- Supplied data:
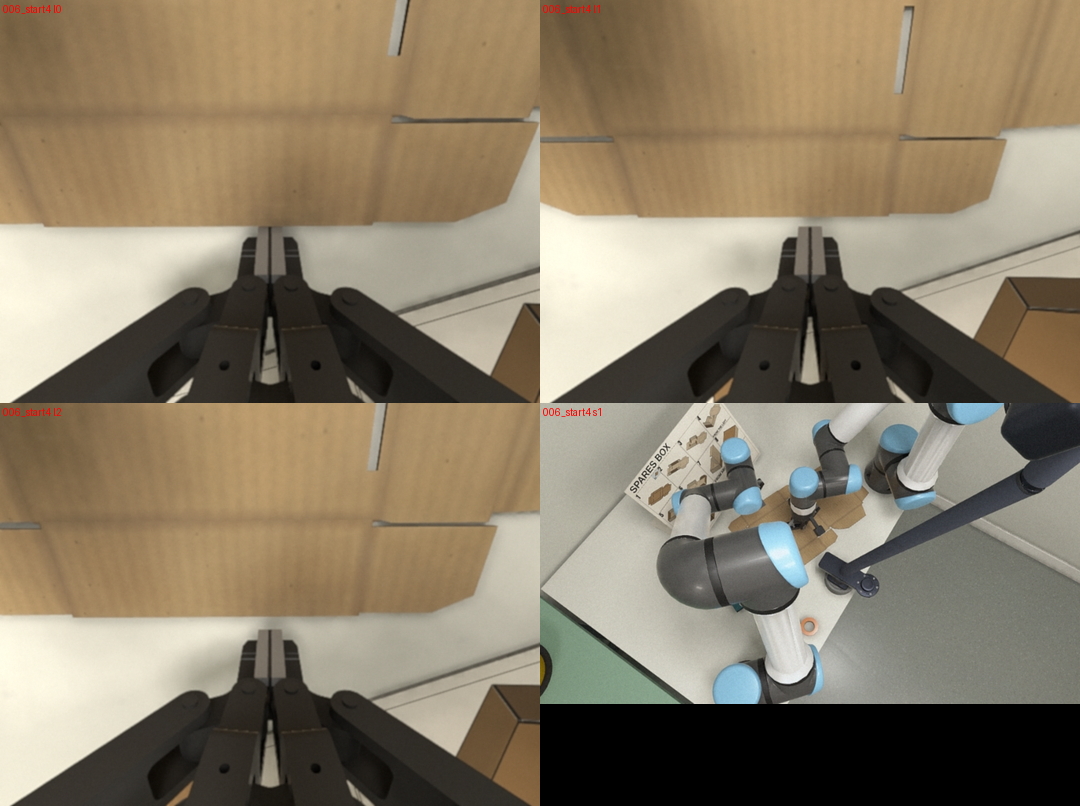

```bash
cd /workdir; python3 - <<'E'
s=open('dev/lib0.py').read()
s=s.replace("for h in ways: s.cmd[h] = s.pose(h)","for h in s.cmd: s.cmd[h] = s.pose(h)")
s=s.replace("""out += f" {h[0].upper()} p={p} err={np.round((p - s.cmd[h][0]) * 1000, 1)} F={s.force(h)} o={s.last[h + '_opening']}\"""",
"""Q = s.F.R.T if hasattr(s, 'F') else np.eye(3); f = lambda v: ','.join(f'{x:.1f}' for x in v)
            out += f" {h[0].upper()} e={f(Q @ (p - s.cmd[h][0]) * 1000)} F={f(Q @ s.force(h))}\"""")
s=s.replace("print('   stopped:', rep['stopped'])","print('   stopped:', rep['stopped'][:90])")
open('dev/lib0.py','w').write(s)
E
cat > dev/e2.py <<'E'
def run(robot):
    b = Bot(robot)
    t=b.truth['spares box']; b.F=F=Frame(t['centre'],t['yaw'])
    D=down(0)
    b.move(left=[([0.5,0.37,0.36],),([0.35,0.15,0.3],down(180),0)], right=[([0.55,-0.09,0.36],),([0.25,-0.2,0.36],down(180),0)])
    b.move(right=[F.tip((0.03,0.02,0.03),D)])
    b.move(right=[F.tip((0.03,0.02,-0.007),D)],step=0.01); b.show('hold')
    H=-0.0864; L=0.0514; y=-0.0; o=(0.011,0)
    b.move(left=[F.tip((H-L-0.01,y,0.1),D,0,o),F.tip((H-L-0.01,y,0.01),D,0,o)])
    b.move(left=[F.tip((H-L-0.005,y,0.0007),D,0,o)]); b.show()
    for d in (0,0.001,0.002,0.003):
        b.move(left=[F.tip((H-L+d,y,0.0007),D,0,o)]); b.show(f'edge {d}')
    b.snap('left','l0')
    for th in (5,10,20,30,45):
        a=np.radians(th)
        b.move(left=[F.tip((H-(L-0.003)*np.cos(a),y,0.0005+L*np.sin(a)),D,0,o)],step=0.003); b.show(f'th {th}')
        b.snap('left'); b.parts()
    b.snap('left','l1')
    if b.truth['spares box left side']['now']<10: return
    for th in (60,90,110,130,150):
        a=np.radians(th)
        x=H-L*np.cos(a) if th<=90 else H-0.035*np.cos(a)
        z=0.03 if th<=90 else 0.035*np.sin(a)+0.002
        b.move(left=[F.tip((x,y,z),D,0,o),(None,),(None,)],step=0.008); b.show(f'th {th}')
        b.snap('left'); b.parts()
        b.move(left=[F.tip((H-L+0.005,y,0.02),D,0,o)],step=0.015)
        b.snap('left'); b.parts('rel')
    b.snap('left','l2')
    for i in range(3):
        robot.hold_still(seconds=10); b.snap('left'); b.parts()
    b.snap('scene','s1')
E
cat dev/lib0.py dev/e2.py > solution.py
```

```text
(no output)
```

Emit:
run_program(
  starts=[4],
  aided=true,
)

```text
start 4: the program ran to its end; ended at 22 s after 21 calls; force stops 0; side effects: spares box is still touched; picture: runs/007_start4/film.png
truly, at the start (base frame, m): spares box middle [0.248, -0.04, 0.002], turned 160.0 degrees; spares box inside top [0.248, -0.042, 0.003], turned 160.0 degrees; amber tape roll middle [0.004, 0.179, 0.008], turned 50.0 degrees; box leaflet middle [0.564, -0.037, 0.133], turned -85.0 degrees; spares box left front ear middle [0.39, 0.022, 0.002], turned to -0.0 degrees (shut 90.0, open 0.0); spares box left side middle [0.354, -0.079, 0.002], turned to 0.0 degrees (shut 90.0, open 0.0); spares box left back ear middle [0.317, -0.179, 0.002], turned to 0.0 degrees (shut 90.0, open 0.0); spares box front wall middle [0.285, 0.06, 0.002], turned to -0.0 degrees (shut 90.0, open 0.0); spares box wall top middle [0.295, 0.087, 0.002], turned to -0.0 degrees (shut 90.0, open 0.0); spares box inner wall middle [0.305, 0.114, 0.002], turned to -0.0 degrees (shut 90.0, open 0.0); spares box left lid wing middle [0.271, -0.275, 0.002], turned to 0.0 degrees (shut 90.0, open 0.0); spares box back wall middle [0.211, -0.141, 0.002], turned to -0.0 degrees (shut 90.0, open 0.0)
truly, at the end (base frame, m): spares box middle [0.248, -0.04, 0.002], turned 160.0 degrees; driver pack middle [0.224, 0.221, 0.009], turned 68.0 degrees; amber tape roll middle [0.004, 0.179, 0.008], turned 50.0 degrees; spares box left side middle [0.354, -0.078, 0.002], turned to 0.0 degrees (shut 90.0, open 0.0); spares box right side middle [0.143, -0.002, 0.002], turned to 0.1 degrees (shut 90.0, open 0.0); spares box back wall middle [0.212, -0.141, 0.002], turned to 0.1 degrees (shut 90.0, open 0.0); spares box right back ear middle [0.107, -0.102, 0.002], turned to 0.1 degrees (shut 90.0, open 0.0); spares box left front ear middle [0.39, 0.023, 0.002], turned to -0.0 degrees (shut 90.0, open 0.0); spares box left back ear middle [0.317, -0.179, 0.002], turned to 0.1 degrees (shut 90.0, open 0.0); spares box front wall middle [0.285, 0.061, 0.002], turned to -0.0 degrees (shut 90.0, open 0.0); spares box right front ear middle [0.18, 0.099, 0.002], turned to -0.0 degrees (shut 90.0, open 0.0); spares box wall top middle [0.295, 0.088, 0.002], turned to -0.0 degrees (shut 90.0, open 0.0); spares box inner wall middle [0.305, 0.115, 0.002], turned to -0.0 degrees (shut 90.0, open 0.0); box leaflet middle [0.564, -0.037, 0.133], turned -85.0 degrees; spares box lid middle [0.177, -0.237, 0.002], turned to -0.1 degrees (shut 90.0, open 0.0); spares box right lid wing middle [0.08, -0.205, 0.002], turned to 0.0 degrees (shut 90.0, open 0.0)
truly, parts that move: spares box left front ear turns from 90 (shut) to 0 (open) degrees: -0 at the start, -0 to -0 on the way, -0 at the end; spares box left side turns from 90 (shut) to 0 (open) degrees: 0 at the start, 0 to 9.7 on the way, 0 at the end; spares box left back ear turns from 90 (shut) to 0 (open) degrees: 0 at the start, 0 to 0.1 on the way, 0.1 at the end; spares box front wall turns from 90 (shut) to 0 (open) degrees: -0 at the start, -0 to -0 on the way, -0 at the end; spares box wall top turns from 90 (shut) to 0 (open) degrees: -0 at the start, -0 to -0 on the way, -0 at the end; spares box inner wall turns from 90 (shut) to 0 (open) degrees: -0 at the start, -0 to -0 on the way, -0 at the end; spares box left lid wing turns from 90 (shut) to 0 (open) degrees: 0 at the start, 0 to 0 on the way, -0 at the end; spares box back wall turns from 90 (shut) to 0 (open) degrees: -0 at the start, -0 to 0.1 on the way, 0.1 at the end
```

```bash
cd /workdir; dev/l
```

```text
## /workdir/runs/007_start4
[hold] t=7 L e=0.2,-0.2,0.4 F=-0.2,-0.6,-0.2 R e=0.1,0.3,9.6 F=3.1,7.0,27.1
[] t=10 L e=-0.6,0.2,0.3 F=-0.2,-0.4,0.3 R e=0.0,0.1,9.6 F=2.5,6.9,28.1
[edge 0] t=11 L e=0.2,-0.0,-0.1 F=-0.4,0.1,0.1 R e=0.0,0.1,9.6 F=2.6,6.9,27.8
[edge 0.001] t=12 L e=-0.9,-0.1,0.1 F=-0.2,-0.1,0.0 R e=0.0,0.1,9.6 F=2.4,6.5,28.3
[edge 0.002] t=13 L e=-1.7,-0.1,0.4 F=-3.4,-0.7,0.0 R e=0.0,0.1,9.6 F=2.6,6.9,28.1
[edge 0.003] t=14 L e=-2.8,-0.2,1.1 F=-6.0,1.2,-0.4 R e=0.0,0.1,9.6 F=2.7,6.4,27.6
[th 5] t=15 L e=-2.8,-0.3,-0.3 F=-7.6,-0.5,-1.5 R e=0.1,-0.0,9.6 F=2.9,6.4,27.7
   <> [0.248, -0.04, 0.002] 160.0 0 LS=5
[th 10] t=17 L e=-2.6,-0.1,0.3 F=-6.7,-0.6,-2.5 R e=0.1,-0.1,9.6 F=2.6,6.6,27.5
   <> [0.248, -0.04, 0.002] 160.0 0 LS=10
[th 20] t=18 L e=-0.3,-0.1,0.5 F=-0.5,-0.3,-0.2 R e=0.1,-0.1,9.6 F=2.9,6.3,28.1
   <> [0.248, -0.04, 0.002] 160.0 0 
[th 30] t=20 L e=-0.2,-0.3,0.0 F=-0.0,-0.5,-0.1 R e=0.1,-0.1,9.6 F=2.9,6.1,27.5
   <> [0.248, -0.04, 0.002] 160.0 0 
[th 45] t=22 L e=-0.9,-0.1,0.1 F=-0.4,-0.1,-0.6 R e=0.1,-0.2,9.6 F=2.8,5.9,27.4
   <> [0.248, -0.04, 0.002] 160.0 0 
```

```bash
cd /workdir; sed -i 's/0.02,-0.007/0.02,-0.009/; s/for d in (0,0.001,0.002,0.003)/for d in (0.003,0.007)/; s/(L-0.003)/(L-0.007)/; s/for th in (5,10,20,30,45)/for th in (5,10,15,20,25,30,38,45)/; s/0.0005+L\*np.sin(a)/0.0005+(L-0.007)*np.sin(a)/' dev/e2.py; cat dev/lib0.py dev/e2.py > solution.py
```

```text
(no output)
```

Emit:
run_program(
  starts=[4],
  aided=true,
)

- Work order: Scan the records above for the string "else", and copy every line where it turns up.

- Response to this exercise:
"""Q = s.F.R.T if hasattr(s, 'F') else np.eye(3); f = lambda v: ','.join(f'{x:.1f}' for x in v)
        x=H-L*np.cos(a) if th<=90 else H-0.035*np.cos(a)
        z=0.03 if th<=90 else 0.035*np.sin(a)+0.002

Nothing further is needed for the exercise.